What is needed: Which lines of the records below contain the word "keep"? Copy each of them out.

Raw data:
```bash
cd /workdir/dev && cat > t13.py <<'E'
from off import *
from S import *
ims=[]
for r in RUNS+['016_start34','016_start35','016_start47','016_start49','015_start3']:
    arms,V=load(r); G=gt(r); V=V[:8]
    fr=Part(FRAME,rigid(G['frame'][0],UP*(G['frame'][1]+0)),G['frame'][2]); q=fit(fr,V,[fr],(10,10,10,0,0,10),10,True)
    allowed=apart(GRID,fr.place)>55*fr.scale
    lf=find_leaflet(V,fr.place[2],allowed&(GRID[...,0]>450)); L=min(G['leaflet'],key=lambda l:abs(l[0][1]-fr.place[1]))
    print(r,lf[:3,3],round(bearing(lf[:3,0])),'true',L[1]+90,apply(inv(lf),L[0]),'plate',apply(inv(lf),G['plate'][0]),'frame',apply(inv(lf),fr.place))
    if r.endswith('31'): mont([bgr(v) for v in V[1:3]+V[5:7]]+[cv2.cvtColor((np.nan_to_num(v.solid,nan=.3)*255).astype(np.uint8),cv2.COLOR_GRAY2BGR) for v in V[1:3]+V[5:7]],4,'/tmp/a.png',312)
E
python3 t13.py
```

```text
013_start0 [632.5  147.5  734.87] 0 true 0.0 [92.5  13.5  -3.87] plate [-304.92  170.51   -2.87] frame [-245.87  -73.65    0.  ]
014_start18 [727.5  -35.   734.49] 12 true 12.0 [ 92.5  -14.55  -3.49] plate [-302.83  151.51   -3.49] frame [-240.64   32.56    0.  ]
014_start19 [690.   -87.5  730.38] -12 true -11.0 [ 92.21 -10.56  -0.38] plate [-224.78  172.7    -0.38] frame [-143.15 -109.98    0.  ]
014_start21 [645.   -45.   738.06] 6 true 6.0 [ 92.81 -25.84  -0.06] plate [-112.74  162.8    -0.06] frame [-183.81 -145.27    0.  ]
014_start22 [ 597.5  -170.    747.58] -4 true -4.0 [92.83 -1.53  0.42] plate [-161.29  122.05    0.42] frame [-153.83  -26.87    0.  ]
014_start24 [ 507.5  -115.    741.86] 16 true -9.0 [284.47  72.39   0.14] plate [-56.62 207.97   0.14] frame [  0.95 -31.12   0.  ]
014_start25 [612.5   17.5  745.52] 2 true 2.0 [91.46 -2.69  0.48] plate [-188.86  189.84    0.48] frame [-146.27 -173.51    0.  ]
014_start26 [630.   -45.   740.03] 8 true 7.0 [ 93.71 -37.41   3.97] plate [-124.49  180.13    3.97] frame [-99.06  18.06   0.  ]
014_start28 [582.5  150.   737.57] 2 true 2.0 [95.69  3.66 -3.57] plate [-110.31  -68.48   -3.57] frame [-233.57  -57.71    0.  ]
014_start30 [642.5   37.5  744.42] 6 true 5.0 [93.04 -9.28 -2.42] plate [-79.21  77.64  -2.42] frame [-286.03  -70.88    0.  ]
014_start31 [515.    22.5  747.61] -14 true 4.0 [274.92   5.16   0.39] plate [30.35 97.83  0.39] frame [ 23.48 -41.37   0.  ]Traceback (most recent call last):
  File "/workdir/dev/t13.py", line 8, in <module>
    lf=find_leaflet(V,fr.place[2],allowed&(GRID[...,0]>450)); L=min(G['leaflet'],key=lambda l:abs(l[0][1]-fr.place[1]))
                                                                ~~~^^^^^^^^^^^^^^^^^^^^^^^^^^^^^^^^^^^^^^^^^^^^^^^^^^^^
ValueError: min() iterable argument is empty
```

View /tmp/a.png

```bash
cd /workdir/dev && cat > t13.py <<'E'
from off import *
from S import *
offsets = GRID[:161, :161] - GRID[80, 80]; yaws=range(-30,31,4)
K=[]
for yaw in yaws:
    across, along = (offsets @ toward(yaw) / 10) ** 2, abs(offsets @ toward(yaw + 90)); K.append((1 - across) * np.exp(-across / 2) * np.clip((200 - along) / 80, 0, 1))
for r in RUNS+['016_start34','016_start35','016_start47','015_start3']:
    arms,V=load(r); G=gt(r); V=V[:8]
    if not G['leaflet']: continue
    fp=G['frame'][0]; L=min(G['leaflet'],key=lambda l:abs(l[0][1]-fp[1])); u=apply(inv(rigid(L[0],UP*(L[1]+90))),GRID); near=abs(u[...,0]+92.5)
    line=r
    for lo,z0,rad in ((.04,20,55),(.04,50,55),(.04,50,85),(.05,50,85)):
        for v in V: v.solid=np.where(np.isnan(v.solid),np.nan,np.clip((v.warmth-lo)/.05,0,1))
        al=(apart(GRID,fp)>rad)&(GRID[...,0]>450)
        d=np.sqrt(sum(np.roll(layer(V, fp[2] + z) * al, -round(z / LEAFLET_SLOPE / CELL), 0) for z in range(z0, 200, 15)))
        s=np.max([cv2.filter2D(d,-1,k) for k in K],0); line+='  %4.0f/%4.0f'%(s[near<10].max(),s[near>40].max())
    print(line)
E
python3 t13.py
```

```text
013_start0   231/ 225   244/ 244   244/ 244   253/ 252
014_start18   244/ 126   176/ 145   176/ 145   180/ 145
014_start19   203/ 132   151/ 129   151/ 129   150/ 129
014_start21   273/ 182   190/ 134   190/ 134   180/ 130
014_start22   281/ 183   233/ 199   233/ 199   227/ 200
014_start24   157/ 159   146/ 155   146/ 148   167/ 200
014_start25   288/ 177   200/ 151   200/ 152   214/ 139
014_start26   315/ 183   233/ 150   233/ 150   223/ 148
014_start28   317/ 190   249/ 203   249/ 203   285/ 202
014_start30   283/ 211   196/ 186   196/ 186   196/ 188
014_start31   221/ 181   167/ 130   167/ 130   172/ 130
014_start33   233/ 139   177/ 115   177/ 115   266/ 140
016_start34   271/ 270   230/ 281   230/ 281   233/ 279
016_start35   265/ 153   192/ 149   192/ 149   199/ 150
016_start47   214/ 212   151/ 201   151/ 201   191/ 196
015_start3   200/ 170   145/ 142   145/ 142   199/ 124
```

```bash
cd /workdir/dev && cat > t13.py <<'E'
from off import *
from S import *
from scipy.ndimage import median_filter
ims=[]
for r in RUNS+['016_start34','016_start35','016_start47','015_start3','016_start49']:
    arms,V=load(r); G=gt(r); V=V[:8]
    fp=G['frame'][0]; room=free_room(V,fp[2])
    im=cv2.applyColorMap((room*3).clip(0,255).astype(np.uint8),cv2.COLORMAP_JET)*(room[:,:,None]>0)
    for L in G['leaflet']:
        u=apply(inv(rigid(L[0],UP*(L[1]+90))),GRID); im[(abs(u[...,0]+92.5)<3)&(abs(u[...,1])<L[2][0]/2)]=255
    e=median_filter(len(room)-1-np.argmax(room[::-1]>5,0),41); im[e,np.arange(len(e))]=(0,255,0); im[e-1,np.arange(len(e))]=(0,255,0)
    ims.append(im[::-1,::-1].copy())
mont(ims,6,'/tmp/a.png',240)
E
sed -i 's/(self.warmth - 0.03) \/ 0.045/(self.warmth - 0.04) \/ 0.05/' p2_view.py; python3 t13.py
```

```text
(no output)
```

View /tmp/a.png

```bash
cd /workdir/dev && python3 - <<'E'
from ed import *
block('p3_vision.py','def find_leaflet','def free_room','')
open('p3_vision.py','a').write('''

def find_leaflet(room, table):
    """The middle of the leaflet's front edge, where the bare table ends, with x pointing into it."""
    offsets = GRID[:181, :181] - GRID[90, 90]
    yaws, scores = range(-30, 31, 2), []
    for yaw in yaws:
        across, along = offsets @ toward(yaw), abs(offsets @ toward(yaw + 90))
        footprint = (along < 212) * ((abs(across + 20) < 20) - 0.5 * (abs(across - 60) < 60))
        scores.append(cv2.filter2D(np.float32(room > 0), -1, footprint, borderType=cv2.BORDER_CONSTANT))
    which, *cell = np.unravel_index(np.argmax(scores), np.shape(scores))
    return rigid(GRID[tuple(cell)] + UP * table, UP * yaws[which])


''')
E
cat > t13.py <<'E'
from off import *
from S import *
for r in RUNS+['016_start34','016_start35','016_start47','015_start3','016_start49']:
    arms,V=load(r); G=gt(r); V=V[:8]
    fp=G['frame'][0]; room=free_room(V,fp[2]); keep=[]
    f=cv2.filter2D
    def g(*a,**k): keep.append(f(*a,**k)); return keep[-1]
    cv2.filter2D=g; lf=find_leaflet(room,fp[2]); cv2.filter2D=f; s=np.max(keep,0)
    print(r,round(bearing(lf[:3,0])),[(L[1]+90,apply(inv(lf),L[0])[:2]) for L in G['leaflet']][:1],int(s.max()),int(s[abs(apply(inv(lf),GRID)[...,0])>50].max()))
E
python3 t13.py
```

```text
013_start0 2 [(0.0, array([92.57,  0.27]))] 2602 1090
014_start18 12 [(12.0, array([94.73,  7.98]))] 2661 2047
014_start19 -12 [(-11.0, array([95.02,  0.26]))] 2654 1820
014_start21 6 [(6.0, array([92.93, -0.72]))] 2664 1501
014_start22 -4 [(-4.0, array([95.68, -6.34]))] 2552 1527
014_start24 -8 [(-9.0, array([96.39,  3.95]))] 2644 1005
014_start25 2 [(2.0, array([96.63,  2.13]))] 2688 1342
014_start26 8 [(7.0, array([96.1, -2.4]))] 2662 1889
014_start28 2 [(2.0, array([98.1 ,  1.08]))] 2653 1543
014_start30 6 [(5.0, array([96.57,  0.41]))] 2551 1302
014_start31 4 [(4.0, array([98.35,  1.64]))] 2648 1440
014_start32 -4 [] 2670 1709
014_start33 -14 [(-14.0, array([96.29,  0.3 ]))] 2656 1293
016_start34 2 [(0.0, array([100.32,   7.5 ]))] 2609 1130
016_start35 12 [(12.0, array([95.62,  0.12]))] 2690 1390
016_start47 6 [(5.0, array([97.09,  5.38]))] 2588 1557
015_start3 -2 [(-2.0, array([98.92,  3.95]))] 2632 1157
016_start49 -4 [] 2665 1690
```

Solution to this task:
    fp=G['frame'][0]; room=free_room(V,fp[2]); keep=[]
    def g(*a,**k): keep.append(f(*a,**k)); return keep[-1]
    cv2.filter2D=g; lf=find_leaflet(room,fp[2]); cv2.filter2D=f; s=np.max(keep,0)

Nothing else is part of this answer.